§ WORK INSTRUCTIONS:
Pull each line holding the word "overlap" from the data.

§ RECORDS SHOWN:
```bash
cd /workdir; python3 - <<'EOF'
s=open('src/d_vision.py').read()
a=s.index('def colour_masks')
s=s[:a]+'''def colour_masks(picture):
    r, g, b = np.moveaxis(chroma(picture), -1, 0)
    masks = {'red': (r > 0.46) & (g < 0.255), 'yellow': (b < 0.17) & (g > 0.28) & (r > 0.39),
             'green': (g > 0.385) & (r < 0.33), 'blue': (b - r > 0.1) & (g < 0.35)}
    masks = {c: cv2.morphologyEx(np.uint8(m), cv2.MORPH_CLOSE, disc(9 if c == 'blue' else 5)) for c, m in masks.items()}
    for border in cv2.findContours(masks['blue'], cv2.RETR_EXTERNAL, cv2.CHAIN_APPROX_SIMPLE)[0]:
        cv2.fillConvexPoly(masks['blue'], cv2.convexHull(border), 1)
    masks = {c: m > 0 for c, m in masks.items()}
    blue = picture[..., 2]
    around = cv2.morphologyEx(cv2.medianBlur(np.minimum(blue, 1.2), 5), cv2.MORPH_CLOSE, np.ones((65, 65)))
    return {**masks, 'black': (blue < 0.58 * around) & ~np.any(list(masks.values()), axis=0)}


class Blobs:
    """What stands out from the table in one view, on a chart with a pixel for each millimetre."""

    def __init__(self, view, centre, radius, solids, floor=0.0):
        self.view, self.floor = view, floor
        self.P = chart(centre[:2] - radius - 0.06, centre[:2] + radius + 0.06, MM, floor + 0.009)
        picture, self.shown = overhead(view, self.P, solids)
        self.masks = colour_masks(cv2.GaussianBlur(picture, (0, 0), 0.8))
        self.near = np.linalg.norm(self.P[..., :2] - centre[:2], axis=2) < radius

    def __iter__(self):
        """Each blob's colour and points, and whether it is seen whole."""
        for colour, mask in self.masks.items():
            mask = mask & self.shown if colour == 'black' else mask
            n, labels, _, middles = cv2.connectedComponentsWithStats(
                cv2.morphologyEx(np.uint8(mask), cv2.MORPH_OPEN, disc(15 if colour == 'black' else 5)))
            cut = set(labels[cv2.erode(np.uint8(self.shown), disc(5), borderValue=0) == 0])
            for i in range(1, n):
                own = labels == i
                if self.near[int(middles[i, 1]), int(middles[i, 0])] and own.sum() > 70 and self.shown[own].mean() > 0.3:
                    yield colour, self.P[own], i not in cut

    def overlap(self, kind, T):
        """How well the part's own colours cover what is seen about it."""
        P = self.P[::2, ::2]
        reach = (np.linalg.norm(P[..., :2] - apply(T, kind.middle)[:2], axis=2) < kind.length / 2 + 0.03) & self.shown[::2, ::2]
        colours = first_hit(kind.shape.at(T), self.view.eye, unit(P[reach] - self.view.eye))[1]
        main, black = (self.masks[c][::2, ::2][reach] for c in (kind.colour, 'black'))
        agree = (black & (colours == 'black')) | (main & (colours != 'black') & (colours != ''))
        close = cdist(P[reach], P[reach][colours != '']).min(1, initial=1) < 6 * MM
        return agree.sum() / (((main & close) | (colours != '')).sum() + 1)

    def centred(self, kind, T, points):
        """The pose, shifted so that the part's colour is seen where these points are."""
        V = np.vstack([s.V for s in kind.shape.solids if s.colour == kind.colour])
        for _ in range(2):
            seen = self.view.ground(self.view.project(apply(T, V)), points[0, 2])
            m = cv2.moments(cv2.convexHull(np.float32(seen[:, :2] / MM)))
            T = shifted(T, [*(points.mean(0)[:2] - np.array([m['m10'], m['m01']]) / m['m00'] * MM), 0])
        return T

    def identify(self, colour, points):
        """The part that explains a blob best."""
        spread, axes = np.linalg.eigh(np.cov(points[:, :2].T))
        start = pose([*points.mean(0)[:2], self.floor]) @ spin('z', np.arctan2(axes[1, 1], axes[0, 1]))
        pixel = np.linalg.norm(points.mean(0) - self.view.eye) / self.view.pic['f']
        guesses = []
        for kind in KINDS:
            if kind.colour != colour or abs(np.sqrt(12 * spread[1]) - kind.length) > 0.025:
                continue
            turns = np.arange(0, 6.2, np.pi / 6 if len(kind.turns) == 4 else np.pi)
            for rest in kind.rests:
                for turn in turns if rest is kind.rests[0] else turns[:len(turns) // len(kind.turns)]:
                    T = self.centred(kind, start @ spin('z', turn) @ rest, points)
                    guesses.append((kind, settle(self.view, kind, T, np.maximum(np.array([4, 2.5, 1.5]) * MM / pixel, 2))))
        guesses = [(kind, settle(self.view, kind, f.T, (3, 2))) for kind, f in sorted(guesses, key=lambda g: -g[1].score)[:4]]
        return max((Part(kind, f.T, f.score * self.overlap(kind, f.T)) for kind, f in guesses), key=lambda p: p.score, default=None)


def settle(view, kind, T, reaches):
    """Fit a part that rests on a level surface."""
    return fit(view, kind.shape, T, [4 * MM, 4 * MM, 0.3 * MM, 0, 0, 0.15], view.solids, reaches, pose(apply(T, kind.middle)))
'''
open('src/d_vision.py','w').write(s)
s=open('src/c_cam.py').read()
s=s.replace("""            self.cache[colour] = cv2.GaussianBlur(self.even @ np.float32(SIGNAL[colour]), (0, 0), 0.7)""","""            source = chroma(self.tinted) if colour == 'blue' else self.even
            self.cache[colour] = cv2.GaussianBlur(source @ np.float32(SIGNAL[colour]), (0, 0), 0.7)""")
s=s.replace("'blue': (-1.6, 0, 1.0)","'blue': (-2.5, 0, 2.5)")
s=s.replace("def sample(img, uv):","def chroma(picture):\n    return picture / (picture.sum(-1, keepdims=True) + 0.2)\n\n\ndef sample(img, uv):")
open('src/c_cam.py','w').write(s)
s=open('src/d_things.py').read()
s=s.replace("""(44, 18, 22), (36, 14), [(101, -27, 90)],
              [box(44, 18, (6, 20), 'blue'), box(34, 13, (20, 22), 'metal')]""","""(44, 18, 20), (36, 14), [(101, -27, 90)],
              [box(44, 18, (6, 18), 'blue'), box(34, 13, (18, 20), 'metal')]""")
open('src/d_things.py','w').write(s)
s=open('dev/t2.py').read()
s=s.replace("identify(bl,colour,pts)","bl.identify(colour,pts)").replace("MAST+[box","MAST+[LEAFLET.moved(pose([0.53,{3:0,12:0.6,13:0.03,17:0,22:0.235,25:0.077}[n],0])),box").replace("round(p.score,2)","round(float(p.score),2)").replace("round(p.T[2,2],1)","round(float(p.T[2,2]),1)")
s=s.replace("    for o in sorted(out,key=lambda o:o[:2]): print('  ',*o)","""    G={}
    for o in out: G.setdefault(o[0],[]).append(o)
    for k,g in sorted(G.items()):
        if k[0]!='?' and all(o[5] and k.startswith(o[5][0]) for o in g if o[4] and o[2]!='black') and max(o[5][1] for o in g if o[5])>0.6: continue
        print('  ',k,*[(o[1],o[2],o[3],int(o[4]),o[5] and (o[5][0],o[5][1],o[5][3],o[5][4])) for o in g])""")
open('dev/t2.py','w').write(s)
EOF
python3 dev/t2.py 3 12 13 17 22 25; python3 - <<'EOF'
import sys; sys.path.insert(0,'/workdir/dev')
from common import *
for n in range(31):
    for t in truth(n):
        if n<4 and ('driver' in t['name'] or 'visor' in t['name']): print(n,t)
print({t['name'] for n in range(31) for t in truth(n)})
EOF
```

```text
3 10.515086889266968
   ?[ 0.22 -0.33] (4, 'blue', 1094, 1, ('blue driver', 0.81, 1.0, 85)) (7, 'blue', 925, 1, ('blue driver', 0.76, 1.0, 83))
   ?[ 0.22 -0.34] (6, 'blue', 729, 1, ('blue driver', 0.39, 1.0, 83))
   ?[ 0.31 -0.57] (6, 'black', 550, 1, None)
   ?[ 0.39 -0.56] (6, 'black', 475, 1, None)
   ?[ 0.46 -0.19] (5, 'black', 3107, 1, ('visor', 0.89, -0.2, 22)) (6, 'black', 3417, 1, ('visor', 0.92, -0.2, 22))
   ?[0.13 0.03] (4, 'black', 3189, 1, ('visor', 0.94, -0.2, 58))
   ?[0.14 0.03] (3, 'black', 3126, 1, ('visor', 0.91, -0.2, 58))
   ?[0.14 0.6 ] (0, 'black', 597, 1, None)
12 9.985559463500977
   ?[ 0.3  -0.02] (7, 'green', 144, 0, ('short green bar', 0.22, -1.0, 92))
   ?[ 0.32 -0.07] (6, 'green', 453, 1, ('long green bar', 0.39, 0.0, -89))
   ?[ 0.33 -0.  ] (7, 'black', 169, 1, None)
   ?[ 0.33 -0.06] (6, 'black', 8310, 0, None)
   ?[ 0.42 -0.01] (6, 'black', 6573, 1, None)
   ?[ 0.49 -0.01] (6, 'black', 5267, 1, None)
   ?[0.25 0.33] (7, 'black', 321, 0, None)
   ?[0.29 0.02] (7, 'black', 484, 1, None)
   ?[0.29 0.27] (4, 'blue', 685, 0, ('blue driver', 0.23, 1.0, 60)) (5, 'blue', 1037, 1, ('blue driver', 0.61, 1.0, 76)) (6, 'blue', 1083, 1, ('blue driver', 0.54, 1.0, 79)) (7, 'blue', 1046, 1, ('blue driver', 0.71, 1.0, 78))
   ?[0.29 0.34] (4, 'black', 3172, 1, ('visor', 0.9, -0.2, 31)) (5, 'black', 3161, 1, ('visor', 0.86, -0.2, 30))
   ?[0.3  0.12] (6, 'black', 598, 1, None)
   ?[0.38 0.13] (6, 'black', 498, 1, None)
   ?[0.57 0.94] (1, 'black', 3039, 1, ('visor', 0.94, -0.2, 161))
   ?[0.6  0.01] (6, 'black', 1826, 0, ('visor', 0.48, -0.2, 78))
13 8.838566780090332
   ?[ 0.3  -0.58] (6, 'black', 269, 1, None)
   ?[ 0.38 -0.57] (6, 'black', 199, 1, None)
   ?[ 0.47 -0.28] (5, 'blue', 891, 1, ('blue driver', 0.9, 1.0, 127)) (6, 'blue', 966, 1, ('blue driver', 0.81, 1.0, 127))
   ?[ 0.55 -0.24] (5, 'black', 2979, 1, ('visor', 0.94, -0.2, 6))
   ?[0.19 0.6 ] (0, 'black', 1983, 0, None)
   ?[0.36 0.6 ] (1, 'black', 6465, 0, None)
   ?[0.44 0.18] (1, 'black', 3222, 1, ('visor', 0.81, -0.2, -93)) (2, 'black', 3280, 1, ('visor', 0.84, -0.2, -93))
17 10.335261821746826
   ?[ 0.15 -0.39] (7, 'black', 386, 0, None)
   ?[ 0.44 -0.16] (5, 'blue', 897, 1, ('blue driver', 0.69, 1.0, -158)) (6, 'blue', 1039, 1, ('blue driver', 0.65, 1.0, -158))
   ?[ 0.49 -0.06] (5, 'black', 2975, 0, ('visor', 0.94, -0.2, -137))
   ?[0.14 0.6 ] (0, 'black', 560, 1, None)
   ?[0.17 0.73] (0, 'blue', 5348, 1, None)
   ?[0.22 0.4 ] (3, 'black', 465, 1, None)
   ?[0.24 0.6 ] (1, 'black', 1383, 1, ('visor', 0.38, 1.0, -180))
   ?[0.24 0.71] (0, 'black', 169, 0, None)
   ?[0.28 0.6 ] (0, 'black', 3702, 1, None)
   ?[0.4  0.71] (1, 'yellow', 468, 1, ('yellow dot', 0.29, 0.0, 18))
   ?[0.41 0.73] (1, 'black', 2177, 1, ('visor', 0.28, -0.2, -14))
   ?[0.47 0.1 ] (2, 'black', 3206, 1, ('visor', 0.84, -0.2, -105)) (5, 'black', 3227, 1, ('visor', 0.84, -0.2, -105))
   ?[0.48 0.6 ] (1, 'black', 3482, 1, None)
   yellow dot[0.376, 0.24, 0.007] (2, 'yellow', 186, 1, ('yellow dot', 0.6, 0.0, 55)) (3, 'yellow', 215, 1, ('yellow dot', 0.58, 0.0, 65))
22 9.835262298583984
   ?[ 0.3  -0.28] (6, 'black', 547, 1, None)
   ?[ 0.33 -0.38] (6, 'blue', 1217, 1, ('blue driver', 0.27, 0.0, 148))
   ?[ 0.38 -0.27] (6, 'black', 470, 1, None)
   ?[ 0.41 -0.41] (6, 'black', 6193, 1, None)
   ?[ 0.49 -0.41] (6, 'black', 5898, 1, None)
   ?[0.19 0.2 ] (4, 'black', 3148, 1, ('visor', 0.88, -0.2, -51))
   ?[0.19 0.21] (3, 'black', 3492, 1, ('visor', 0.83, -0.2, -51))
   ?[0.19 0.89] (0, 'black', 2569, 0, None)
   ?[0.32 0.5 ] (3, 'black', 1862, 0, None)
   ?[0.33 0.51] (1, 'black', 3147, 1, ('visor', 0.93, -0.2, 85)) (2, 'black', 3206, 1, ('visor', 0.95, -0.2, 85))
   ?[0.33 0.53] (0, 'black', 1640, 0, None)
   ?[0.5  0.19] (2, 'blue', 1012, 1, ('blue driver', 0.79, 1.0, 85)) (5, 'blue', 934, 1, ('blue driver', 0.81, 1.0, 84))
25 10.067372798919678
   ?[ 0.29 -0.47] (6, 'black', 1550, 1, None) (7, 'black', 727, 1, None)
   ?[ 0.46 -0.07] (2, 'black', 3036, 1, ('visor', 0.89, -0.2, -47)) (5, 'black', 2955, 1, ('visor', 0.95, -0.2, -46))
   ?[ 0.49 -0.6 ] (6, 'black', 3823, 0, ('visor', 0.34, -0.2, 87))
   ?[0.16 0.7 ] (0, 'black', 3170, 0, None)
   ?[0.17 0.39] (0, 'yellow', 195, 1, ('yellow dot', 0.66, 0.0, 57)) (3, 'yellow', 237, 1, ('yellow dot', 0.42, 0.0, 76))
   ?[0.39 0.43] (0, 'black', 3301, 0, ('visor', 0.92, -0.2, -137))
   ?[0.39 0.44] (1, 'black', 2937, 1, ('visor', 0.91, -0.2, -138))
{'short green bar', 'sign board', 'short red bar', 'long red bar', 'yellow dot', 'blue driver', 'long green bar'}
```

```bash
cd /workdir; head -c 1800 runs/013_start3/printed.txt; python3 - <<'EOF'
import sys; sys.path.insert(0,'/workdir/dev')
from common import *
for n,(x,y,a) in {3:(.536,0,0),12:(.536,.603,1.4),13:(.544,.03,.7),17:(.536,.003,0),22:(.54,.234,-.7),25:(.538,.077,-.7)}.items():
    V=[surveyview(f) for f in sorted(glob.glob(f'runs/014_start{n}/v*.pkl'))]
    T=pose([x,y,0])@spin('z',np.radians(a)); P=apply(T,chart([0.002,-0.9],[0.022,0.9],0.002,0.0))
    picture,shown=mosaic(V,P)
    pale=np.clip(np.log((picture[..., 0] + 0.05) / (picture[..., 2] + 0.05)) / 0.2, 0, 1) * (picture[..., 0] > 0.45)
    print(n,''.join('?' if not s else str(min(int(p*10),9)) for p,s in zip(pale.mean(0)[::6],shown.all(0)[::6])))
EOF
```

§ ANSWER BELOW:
    def overlap(self, kind, T):
        return max((Part(kind, f.T, f.score * self.overlap(kind, f.T)) for kind, f in guesses), key=lambda p: p.score, default=None)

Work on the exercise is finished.